Super Resolution (SR) has been an active research topic in the areas of image processing and computer vision. It is a process to produce a high-resolution (HR) image from one or several low-resolution (LR) images. Conventional methods are based on the reconstruction of multiple LR images, and they approach SR as solving an inverse problem, i.e., they recover the HR image as a linear operation of multiple LR patches. Recently, learning-based SR approaches which focus on modeling the relationship between training low and high-resolution images have also attracted researchers, while the existence of the aforementioned relationship is typically seen in natural images [1], [2]. However, the difficulty of learningbased SR methods lies on the selection of proper training data and proper learning models for SR from an unseen target image.
In machine learning, support vector regression (SVR) [3] is considered as an extension of support vector machine (SVM), which exhibits excellent generalization ability in predicting functional outputs without any prior knowledge or assumption on the training data (e.g., data distribution, etc.). SVR is capable of fitting data via either linear or nonlinear mapping, and the use of SVR has been applied in applications of data mining, bioinformatics, financial forecasting, etc. Previously, SVR has been shown to address SR problems in [1], [4]; however, these SVR-based SR approaches require the collection of training low and high-resolution image pairs in advance, and this might limit their practical uses. In this paper, we propose a self-learning framework for SR. We not only present quantitative and qualitative SR results to support our method, we will also provide theoretical backgrounds to verify the effectiveness of our learning framework.
The remainder of this paper is organized as follows. Prior SR works are discussed in Section II. Section III details the novel self-learning approach with multiple kernel learning for adaptive kernel selection for SR. Section IV provides empirical results on a variety of images with different magnification factors, including comparisons with several SR methods. Finally, Section V concludes this paper.

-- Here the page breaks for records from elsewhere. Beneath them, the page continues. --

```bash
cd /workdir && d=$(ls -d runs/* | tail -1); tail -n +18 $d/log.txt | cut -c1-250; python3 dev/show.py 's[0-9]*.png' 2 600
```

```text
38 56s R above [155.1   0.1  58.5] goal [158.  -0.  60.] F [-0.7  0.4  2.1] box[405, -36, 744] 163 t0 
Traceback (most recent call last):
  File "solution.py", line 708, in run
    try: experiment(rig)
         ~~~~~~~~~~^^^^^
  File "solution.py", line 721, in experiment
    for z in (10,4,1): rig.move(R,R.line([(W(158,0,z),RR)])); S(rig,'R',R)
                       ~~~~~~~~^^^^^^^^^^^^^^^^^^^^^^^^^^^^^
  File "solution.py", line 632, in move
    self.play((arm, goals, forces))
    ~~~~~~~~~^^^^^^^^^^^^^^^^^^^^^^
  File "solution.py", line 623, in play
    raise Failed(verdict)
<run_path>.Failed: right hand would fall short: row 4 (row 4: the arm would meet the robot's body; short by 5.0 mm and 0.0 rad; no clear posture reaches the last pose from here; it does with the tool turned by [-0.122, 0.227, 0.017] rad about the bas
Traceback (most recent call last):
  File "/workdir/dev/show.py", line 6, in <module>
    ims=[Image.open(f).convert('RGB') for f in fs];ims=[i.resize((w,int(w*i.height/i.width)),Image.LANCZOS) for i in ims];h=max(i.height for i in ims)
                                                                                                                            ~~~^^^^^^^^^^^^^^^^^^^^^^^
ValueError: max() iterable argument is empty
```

A. Reconstruction-Based SR

Typically, reconstruction-based SR algorithms require image patches from one or several images (frames) when synthesizing the SR output. This is achieved by registration and alignment of multiple LR image patches of the same scene with sub-pixel level accuracy [5]–[7]. For single-image reconstruction-based SR methods, one needs to exploit self similarity of patches within the target LR image. With this property, one can thus synthesize each patch of the SR image by similar patches in the LR version. However, reconstruction-based methods are known to suffer from ill-conditioned image registration and inappropriate blurring operator assumptions (due to an insufficient number of LR images) [8]. Moreover, when an image does not provide sufficient patch self-similarity, single-image reconstruction based methods are not able to produce satisfying SR results [9]. Although some regularization based approaches [5], [7], [10] were proposed to alleviate the above problems, their SR results will still be degraded if only a limited number of low-resolution images/patches are available or if a larger image magnification factor is needed. According to [8], [11], the magnification factor of reconstruction-based SR approaches is limited to be less than 2 for practical applications. A recent approach proposed in [12] alleviates this limitation by learning image prior models via kernel principal component analysis from multiple image frames. Since single-image SR does not require multiple LR images as inputs, it attracts the interest from researchers and engineers due to practical applications. As discussed above, methods assuming the existence of image patch self-similarity need to search for similar patches from an input image when synthesizing the SR output. However, the assumption of selfsimilarity might not always hold, and the associated SR performance varies with the similarity between different categories of image patches. The nonlocal means (NLM) method [13] is one of the representatives which advocates such a property in image related applications.

B. Learning-Based SR

In the past few years, much attention has been directed to learning (or example) based SR methods (e.g., [1], [14], [15]), which can be considered as single image SR approaches utilizing the information learned/observed from training image data. With the aid of training data consisting of low and high resolution image pairs, learning-based methods focus on modeling the relationship between the images with different resolutions (by observing priors of specific image or context categories). For example, Chang et al. [15] applied the technique of locally linear embedding (LLE) for SR purposes. They collected a training data set with multiple low and high-resolution image pairs. For each patch in an input LR image, they proposed to search for similar patches from LR training images, and they used the corresponding training HR patches to linearly reconstruct the SR output (using the weights determined by LLE). Ni et al. [1] proposed to use support vector regression (SVR) to fit LR image patches and the pixel value of the corresponding HR images in spatial and DCT domains. It is not surprisingly that, however, the performance of typical learning-based methods varies significantly on the training data collected. As a result, in order to achieve better SR results, one needs to carefully/manually select the training data. In such cases, the computation complexity of training and difficulty of training data selection should be both taken into consideration.
Recently, Glasner et al. [2] proposed to integrate both classical and example-based SR approaches for single image SR. Instead of collecting training image data beforehand, they searched for similar image patches across multiple down-scaled versions of the image of interest. It is worth noting that this single image SR method advocates the reoccurrence of similar patches across scales in natural images, so that their approach simply downgrades the resolution of the input image and perform example-based SR. In other words, once similar patches are found in different scaled versions, classical SR methods such as [7], [16], [17] can be applied to synthesize the SR output. Although very promising SR examples were shown in [2], there is no guarantee that self-similarity always exists within or across image scales, and thus this prohibits the generalization of their SR framework for practical problems. Moreover, it is not clear what is the preferable magnification factor when applying their approach (SR images with different magnification factors were presented in [2]).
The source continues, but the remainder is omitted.